Так зачем же тогда она потеряла целых три дня на плакальщиц? Мировая скорбь не помогает решить проблемы, это факт! А из-за чего? Ведь поступи она в музучилище, Анджелка бы ничуть ей не позавидовала б. А теперь ещё неизвестно, кто кого круче? Катя полагала, что она. Ведь на международном пространстве Анджелкин папа - спонсор Колчин, не очень-то котируется. Так что ей самой придётся пробиваться там, а про её способности всем известно. Так что, снова спасибо Михаилу Леонардовичу, вовремя завернувшего Катю из хористок церковного хора.
Так что же, выходит, у неё была в жизни не чёрная полоса, а самая что ни на есть белая? Может и то, что бойфренд Антон свалил от неё за горизонт - тоже большая удача? Наверное, была в нём некая порочная склонность к этаким Симкам? И это удача, что она проявилась? Уж лучше раньше, чем поздно...
Осталось вот с только медалью разобраться, которую зажали. Пока Катя не могла с уверенностью сказать, что в этом ей так уж повезло. Но что-то позитивное в этом, всё же, было. Например - будь она медалисткой, вряд ли согласилась бы таскать тележки с чаем по супермаркету. А где тогда брать деньги на учёбу?
Кстати, вот ещё где удалось применить её молодые и нерастраченные силы - решить денежный вопрос, который для них с мамой всегда был... слегка болезненным. Деньги у них, конечно, были - как не быть, если Тамара Львовна работала над ведомостями и счетами, не поднимая головы. Но они как-то быстро куда-то исчезали. А тут надо за учёбу платить и, заметьте, довольно приличную сумму, несмотря на выгоды удалёнки. Правда, Тамара Львовна, чрезвычайно довольная тем, что дочь выбрала экономический вуз, а не песенки петь, хотела взять оплату обучения на себя.
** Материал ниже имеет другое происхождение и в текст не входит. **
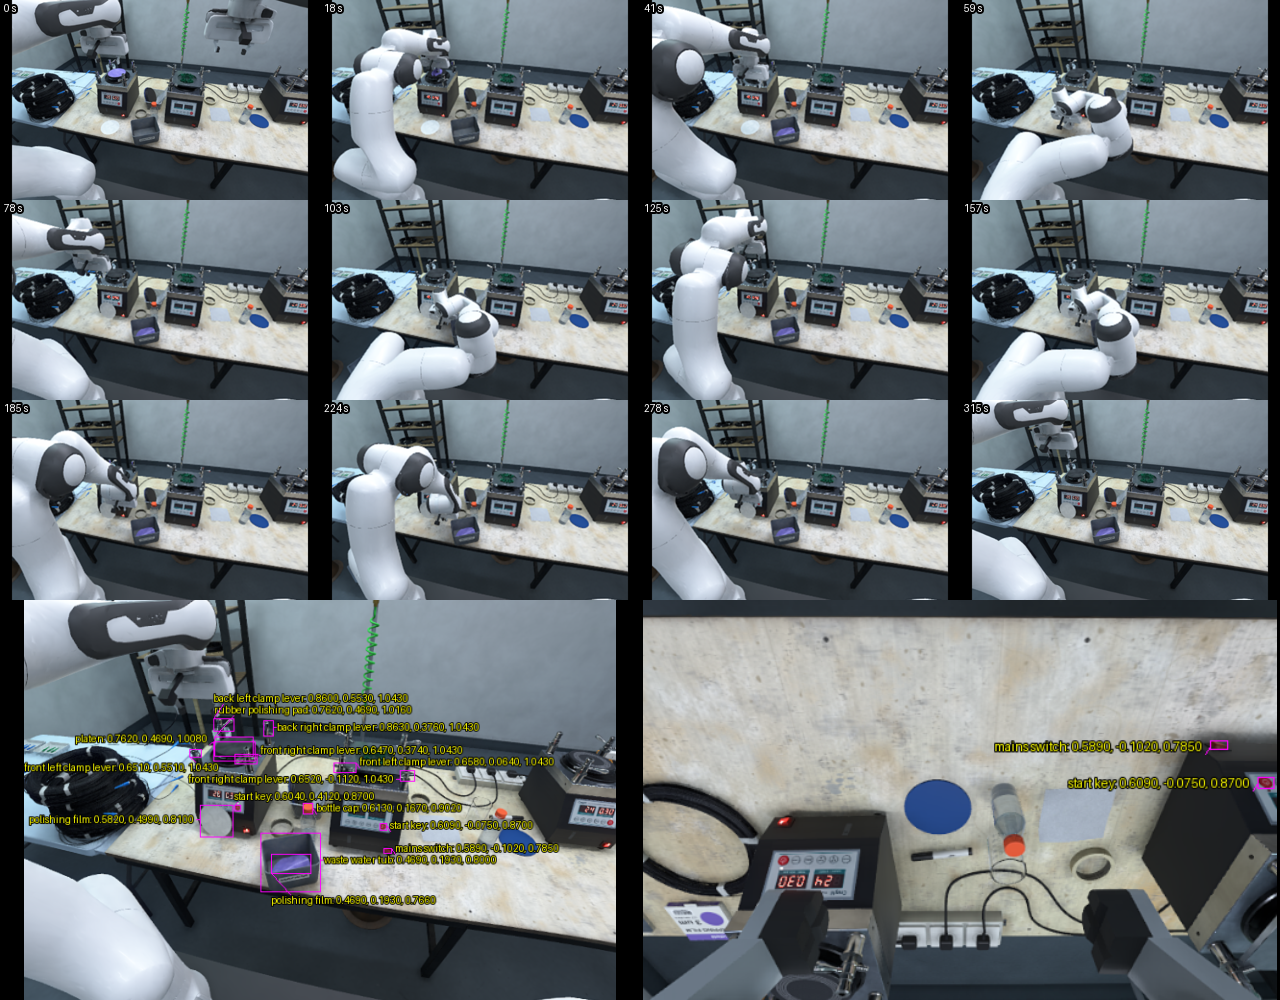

У неё был на примете дополнительный приработок - вести надомно бухгалтерию в одной частной фирме. Но Катя запретила эти галеры. Если мамуле ещё и по ночам работать, то она скоро последнего здоровья лишиться. И так-то выглядит - так себе, а ведь ещё не старая. Катя сама решит этот вопрос.
Но решить его удалось не так чтоб уж сразу.
Ведь в Катином резюме были одни лишь прочерки. Профессии - нет, стажа - нет, нужных корочек и в помине нет. Пару дней она утюжила в поисках работы инет, но её брали лишь курьером или же доставщиком пиццы - за сущие копейки. На эти деньги можно прожить, если только откусывать потихоньку от каждой пиццы. И тут она неожиданно наткнулась на длинный перечень вакансий на сайте известной торговой сети. У них - ура! Или, увы - была сильная текучка кадров. И они всех брали работать - хоть грузчиком, хоть кассиром, хоть продавцом - на почасовую или постоянную работу. И зарплата получше, чем у курьеров. Правильно Милка говорит - не до жиру, бить бы в жилу. Ну, во что-то там бить. Тем более, в этой сети и обучение предлагали.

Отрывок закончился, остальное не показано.